First of all, be original
The marketers who fear AI the most are the ones churning out forgettable content. Remember, AI is a multiplier: it amplifies whatever you’re already doing. If your brand is boring, AI will just make it boring faster. However, if your brand stands for something tangible, AI helps you amplify that message. Your real job is to make a product (or story) worth talking about, and AI can’t give you that. However, it can help you package, polish, and share that story faster than ever.
Don’t copy-paste whatever the AI spits out. Always personalize or refine its outputs based on your expertise and voice. The fastest way to stand out is to insert your own stories, case studies, or client experiences into AI-generated drafts. Machines can’t replicate your lived experience, so share it! That’s the X factor that all successful content has to include, especially when it’s so easy for your competitors to generate lots of low-quality content with AI.
Practice prompting
When it comes to AI, you get out what you put in. Some brands struggle to leverage this awesome technology because they aren’t familiar with how to prompt AI chatbots. While you can pay for a course that tells you how to do this, the scrappy (and free) way to learn is through practice.
Work with a free version of ChatGPT to generate keyword ideas, blog topics, or email templates for you to customize. If the output isn’t exactly what you’re looking for, don’t give up.

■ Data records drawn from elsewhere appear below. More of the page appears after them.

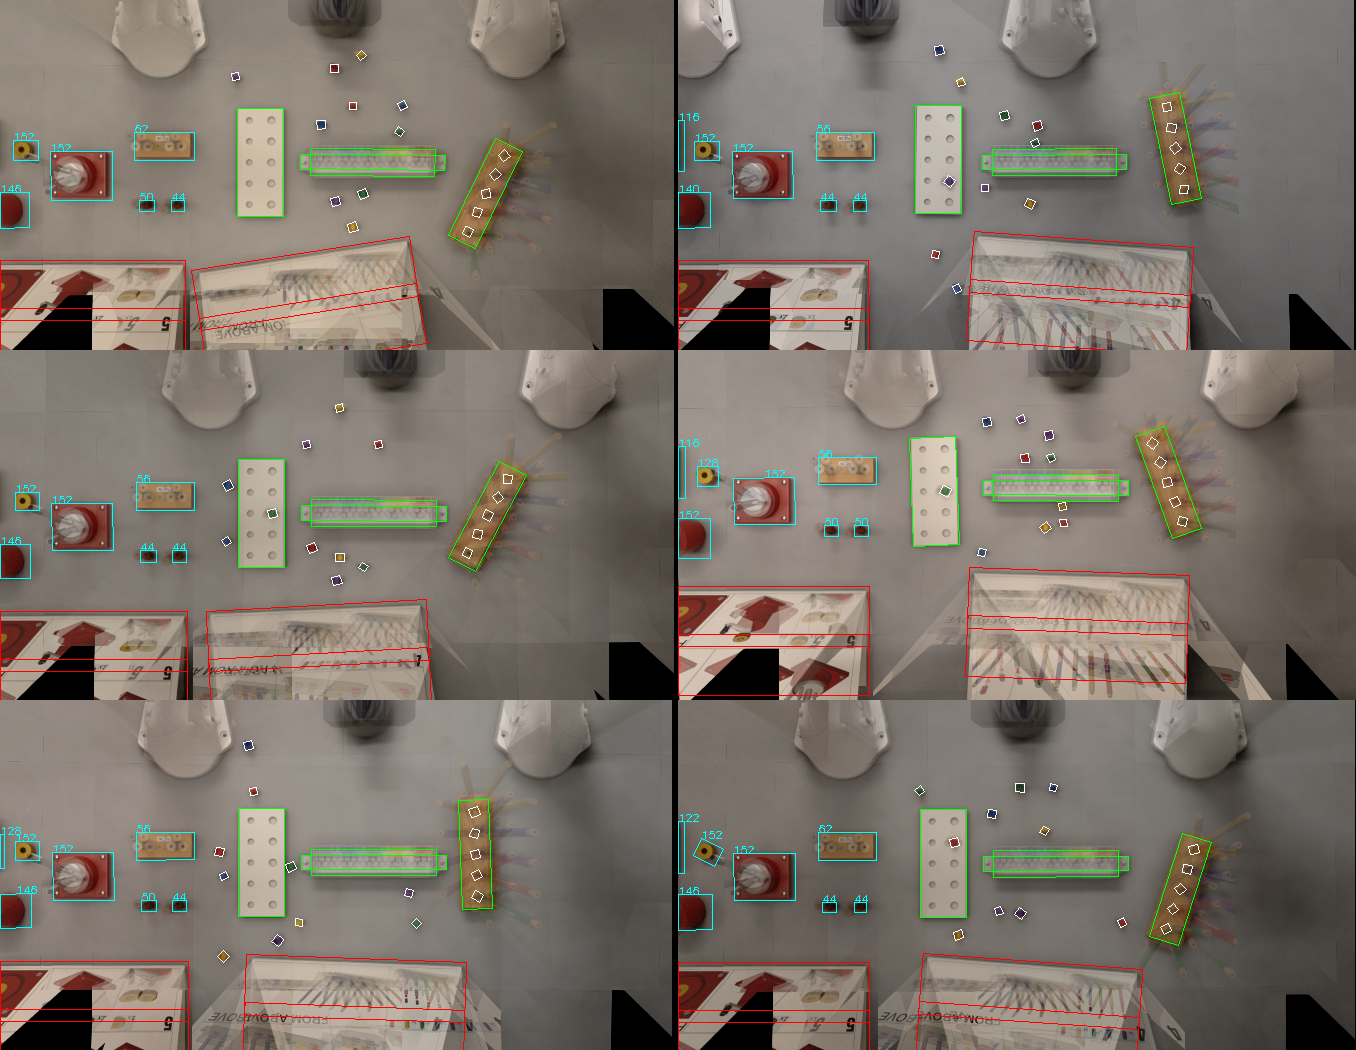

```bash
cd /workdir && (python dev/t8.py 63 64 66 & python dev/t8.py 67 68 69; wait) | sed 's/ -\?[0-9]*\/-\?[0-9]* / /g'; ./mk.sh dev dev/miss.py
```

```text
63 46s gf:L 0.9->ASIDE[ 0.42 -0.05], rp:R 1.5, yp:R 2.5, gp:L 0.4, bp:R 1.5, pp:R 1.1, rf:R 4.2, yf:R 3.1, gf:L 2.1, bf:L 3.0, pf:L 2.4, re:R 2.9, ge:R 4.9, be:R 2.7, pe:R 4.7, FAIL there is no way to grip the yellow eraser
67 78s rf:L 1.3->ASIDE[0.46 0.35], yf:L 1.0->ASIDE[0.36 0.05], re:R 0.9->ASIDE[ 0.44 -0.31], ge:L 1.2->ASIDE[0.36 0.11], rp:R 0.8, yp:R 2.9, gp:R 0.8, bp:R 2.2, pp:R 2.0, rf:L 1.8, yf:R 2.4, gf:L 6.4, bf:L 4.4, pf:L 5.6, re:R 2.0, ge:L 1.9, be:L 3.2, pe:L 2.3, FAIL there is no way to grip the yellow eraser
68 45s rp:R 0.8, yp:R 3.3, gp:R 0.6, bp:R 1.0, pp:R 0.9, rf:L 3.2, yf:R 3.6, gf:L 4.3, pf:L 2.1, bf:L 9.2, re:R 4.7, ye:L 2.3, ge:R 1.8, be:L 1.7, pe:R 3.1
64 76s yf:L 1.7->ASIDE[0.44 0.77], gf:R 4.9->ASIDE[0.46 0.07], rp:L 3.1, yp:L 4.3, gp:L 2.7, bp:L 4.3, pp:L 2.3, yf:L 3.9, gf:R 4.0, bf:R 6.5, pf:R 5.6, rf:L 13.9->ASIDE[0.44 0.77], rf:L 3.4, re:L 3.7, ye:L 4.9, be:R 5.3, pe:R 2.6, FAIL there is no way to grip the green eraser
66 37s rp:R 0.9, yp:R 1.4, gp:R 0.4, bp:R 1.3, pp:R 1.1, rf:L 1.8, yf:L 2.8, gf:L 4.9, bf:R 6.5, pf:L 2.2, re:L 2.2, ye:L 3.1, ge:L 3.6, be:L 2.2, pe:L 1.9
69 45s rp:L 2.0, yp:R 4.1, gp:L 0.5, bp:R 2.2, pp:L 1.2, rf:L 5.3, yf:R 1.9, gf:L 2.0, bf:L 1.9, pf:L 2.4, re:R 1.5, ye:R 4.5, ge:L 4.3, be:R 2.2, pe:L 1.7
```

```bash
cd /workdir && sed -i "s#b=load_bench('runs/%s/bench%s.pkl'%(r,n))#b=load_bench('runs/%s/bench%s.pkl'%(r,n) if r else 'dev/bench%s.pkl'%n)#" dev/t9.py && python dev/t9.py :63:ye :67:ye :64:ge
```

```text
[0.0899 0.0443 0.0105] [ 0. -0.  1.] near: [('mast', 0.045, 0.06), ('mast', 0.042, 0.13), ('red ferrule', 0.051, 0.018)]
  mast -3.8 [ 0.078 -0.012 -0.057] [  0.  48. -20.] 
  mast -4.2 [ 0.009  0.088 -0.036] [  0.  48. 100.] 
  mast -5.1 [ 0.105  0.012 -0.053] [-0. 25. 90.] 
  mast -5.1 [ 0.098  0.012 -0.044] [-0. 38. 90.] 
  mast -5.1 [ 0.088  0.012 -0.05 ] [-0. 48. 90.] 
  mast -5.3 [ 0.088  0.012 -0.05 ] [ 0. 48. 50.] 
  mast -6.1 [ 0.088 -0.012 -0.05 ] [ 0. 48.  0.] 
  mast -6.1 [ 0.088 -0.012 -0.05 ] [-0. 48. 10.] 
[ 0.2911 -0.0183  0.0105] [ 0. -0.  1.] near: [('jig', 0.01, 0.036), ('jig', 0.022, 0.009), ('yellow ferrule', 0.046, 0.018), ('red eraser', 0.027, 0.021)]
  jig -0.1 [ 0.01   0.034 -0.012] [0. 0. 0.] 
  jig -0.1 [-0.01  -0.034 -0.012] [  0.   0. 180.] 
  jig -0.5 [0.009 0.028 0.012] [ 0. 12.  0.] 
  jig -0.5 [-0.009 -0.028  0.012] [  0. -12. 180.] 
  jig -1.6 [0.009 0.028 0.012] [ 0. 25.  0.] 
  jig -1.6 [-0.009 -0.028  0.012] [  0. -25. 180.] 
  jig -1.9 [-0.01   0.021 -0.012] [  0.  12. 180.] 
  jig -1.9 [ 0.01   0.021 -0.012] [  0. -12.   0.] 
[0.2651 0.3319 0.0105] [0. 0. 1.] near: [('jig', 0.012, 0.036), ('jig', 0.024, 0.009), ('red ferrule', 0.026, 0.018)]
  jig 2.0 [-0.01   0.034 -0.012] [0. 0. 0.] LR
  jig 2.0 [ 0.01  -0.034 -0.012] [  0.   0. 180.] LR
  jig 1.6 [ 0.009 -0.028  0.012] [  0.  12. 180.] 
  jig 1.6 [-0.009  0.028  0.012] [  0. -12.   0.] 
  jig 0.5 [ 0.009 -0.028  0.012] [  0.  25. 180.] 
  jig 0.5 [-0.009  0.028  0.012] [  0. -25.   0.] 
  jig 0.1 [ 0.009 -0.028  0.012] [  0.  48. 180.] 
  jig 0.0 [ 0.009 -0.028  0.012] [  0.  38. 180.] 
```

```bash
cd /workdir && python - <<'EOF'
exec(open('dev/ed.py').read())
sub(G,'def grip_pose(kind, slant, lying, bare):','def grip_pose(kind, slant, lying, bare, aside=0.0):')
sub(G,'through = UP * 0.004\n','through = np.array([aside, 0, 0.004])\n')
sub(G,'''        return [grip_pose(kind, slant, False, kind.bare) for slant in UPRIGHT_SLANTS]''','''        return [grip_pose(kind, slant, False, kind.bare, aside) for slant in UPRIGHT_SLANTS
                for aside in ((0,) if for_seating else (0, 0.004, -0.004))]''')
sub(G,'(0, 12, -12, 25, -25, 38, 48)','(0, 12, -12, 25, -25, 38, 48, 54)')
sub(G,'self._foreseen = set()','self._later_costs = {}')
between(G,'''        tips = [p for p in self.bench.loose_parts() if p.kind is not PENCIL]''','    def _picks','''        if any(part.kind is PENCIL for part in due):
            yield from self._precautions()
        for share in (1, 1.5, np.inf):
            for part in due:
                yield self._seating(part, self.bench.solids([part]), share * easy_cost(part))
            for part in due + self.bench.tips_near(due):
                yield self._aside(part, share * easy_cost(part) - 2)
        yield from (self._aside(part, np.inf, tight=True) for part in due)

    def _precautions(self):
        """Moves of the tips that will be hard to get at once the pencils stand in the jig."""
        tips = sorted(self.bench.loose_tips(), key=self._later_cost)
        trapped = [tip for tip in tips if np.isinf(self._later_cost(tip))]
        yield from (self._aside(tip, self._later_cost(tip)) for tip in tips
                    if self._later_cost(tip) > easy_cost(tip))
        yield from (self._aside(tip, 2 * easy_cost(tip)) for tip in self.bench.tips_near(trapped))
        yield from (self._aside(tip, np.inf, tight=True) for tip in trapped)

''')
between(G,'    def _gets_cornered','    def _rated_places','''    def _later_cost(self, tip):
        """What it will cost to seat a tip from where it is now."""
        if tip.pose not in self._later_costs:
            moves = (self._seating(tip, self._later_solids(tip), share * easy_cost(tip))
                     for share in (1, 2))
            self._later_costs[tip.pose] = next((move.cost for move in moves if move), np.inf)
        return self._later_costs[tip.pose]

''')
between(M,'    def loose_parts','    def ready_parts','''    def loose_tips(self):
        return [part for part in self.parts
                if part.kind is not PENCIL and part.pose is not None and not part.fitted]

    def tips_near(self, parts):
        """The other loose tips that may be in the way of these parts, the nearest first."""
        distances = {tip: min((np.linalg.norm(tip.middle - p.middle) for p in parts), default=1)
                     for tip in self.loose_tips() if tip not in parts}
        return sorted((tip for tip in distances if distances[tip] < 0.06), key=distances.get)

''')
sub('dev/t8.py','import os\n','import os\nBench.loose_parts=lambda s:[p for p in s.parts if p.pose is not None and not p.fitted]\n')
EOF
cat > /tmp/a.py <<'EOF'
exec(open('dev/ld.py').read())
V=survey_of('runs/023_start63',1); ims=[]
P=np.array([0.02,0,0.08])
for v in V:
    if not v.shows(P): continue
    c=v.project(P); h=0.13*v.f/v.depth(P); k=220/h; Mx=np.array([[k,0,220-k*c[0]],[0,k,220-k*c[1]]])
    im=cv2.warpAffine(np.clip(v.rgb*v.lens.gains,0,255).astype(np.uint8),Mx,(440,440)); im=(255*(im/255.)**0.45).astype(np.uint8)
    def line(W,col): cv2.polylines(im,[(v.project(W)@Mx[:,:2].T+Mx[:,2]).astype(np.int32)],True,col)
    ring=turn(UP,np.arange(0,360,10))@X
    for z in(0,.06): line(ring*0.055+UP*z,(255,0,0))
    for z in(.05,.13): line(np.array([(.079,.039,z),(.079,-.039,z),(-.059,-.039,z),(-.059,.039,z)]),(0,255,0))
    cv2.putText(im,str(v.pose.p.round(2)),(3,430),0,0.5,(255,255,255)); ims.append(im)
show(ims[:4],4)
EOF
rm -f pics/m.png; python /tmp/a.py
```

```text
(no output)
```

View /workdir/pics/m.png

Refine your instructions and tell the chatbot to try again. Over time, you’ll realize what information it needs from the start to generate an output that’s actually usable.
Pro tip: once you find a prompt that works, save it. Create a Notion note, Excel sheet, or Google Doc to remember these prompts for later.
Experiment with repurposing
AI shines when you ask it to reformat or repurpose content you’ve already created. This not only saves you time but also ensures your voice stays intact since the starting point is already you.
For example, do you already have a webinar, podcast, or long-form article? Feed the transcript into AI and ask it to summarize the key points for social media captions, newsletter blurbs, or even video scripts. This approach saves time without sacrificing your voice.
Use AI as your brainstorming buddy

Instead of staring at a blank page, use AI to get unstuck. Ask for 10 interesting video script hooks, or three different angles for an article. The magic isn’t in the AI’s output itself, but how it jogs your creativity and sparks ideas you can run with. Think of it as having a junior copywriter who never complains about late-night brainstorms.
Fact-check relentlessly
AI sometimes “hallucinates” details that sound real but aren’t. To avoid publishing misinformation, treat AI’s suggestions as a first draft. Verify claims, double-check statistics, and layer in your own expertise before publishing.
In my experience, chatbots like ChatGPT are the worst offenders here. When accuracy matters, use a tool like Perplexity, which backs up all of its claims with sources that are easy to double-check and cite.
Let AI handle the grunt work
Captions, transcripts, keyword lists—AI eats this stuff for breakfast. Offload the repetitive, time-sucking tasks so you can spend your energy on higher-level strategy and creativity. Just remember to review and polish the results before sharing or publishing them.
The bottom line on using AI for content
AI is an accelerant that, used well, can give you back precious hours, clear mental clutter, and help you take action on ideas that matter. Still, speed without substance is just noise.
That’s why the brands that will thrive in this AI moment are the ones that pair machine efficiency with human originality. So, yes, lean on AI for outlines, captions, research, or testing. Let it handle the busywork. But when it comes to trust, storytelling, and the spark that makes people care, that’s still your domain. In the end, AI won’t replace great marketers, writers, or creators. It’ll just make the great ones even better and the mediocre ones easier to ignore.